Journal of the American Chemical Society 2017 v.139 no.12 pp. 4310-4313
antibiotics, bacteria, biosynthesis, carbon, drug resistance, methyltransferases, post-translational modification, signal peptide, substrate specificity, thiazoles
Thiomuracin is a thiopeptide antibiotic with potent activity toward Gram-positive drug-resistant bacteria. Thiomuracin is biosynthesized from a precursor peptide, TbtA, by a complex array of posttranslational modifications. One of several intriguing transformations is the C-methylation of thiazole, occurring at an unactivated sp² carbon.
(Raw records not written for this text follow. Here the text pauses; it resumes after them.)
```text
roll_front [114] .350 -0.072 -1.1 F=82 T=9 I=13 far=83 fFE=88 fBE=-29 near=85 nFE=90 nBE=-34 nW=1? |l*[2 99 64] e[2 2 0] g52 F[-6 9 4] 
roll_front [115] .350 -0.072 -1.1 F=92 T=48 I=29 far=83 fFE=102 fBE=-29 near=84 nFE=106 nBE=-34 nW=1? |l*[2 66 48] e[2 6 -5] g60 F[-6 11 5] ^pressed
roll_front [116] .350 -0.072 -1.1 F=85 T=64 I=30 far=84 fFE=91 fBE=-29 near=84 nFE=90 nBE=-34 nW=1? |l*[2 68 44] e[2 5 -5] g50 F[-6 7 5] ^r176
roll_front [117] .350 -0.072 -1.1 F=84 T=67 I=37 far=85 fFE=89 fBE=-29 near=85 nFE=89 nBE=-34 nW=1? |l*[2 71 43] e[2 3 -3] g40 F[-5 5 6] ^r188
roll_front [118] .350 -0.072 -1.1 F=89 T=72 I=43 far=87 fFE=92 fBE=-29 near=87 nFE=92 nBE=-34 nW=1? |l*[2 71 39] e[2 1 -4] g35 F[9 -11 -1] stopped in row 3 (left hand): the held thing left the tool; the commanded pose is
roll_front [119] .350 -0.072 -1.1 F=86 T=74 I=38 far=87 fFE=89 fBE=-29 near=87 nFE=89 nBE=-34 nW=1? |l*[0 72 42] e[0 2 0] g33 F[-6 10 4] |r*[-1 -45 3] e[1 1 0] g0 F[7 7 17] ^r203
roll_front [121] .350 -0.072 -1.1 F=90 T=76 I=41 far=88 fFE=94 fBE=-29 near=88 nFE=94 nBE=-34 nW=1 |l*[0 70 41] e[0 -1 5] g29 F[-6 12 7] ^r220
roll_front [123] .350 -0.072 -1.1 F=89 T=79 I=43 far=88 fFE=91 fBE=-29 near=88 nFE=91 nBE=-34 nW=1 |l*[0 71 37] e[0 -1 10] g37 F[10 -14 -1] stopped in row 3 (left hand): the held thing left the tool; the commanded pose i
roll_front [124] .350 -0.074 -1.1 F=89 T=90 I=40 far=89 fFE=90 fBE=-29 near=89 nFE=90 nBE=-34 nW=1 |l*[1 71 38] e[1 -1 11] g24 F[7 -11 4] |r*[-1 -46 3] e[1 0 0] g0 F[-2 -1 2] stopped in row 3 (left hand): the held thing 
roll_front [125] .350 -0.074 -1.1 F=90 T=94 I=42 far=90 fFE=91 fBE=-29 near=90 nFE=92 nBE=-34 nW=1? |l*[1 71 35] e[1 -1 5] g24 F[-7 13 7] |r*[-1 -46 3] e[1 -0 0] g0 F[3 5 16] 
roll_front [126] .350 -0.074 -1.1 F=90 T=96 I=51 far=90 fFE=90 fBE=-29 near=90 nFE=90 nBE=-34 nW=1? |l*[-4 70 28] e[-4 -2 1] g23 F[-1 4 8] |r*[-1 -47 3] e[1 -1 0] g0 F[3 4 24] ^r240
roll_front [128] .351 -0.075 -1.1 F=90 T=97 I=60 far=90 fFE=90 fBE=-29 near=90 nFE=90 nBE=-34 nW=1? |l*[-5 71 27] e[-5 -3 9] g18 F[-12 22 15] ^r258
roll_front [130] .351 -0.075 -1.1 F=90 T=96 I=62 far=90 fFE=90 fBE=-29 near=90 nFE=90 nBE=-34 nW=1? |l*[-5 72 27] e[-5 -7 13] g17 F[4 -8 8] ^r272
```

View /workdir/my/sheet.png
Herein, we report the in vitro reconstitution of TbtI, the responsible radical S-adenosyl-methionine (rSAM) C-methyltransferase, which catalyzes the formation of 5-methylthiazole at a single site. Our studies demonstrate that a linear hexazole-bearing intermediate of TbtA is a substrate for TbtI whereas macrocyclized thiomuracin GZ is not. In determining the minimal substrate for TbtI, we found that the enzyme is functional when most of the leader peptide has been removed. The in vitro reconstitution of TbtI, a class C rSAM methyltransferase, further adds to the chemical versatility of rSAM enzymes, and informs on the complexity of thiomuracin biosynthesis.